Once the oven and dough are ready, place the dough, while still on parchment paper, in a Dutch oven and place in the oven. Turn the oven down to 475 degrees after putting the dough in the oven, and cook for 25 minutes. I know how tempting it is to peak, as we had to hold ourselves back! After 25 minutes, take the lid off and let it cook for another 15 minutes. After all of this, you finally have sourdough!
We wanted to share our creation with family and friends the moment we cut into it.

“Being a witness through their process and being able to finally taste the final product, it was better than anything you can get from the store knowing that the girls made it with love and determination,” Natalie Bruening, Teddie’s mother, said.
It may have taken us about 4 weeks, but we finally did it, why go through all of this for a delicious piece of bread?
The art of sourdough is not only a fun process to create, but it has several benefits for your health. It follows the process of fermentation, which boosts flavor and digestion. Compared to regular white bread, sourdough is much easier for your body to break down and digest due to the production of an enzyme called phytase. This makes carbohydrates and proteins easier to break down and can even lead to a stronger, healthier digestive system. Although this may seem too complex or overwhelming, with only 2 simple ingredients for a starter–water and flour, anyone and everyone can try it at home.
It is gut-healthy and contains a large variety of vitamins and nutrients that your body needs to take in. It ranges from iron, magnesium, phosphorus, calcium, vitamin E, and several more (you get the point so I won’t bore you and name the 10 others).
“So many foods are filled with added, unnecessary, dangerous ingredients these days and the same goes for bread,” Mohar said. “The closer we are to the source of our food the better it is for us. If I have the ability to make homemade loaves of bread, as well as tons of other grain-centered foods from my sourdough starter in my own kitchen–why would I not?”
This is absolutely true because, typically, bread that you would buy from the store, more often than not, has preservatives to maintain better shelf life. Thickeners, artificial colors, and high-fructose corn syrup are just a few of the ingredients you may find in store-bought bread that you most definitely won’t find in your homemade bread.
“Making my own food allows me to choose healthier options, save money, and enjoy the satisfaction of creating something myself,” Patton said, continuing the recurring theme of sourdough’s healthier nature, of helping save money and gaining valuable experiences.

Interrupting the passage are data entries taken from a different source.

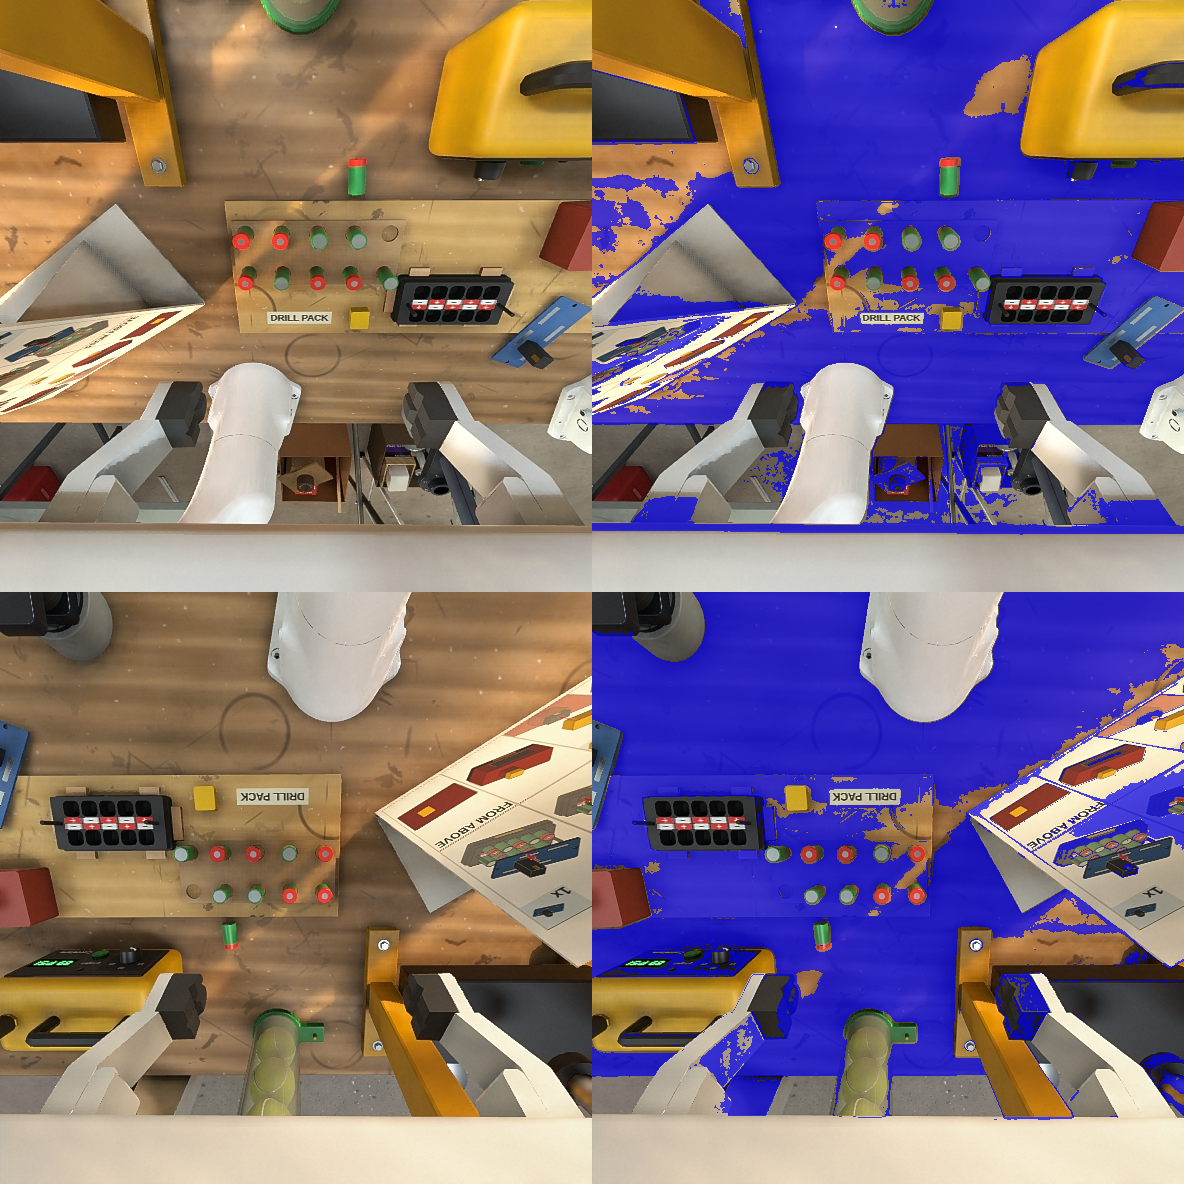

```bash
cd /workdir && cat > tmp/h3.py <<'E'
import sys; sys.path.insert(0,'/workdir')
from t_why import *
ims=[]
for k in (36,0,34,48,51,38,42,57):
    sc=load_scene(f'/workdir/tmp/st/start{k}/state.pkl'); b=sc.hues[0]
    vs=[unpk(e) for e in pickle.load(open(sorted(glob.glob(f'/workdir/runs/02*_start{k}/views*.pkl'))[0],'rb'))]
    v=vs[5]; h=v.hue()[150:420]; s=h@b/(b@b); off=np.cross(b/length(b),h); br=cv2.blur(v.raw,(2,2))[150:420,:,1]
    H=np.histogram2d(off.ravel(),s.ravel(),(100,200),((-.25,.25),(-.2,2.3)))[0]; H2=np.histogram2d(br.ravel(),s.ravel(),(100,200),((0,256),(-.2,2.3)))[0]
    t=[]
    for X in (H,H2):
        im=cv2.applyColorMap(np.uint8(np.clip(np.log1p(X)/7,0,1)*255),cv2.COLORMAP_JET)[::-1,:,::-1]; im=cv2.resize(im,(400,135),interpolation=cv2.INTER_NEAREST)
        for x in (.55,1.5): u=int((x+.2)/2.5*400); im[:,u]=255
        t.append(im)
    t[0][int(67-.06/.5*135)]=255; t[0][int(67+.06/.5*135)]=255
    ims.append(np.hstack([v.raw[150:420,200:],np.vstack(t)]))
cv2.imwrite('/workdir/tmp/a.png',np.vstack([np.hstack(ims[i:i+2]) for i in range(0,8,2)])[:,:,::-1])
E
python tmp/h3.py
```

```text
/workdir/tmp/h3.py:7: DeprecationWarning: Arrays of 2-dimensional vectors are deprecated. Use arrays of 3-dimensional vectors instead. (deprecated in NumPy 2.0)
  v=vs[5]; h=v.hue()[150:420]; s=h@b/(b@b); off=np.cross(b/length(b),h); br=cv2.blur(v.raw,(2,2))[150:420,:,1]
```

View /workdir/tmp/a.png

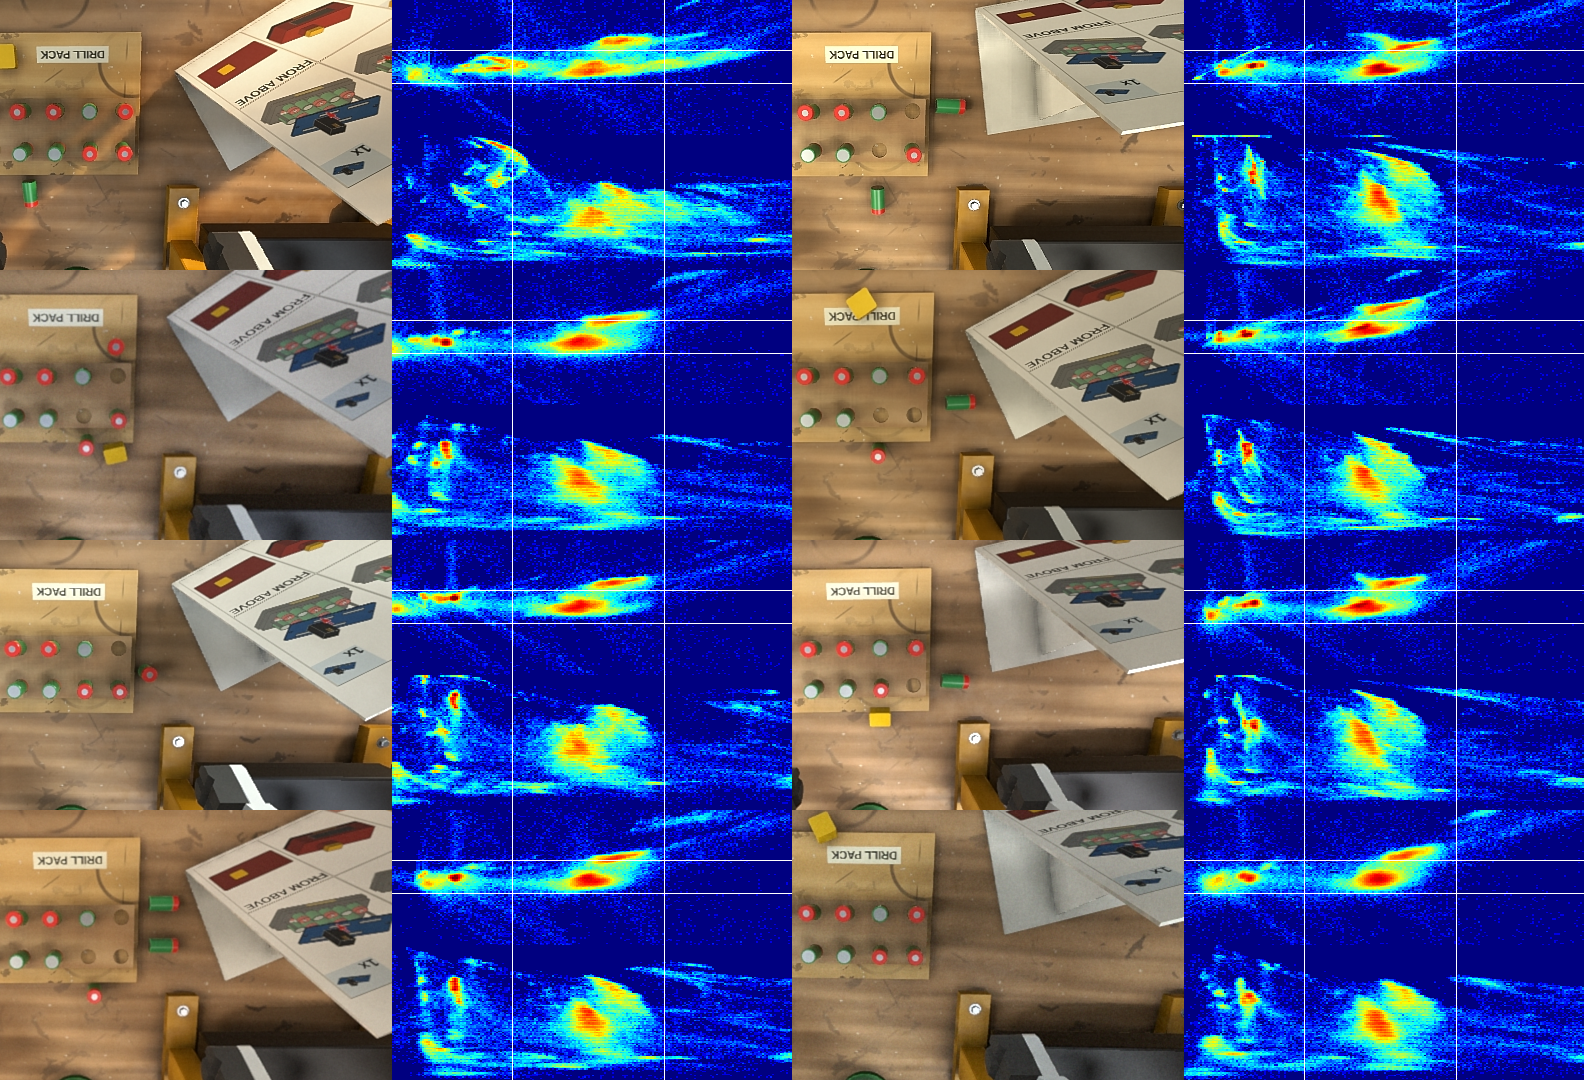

We had our ups and downs, but overall, once the end product came together, it was a great mix of satisfaction and excitement.
Next time you are bored and don’t want to keep scrolling on social media, go to your kitchen and make sourdough! You probably have water, flour, and a jar at home, so join the process and try it out. If it all works out accordingly and you properly store and feed it, you can use the same starter indefinitely.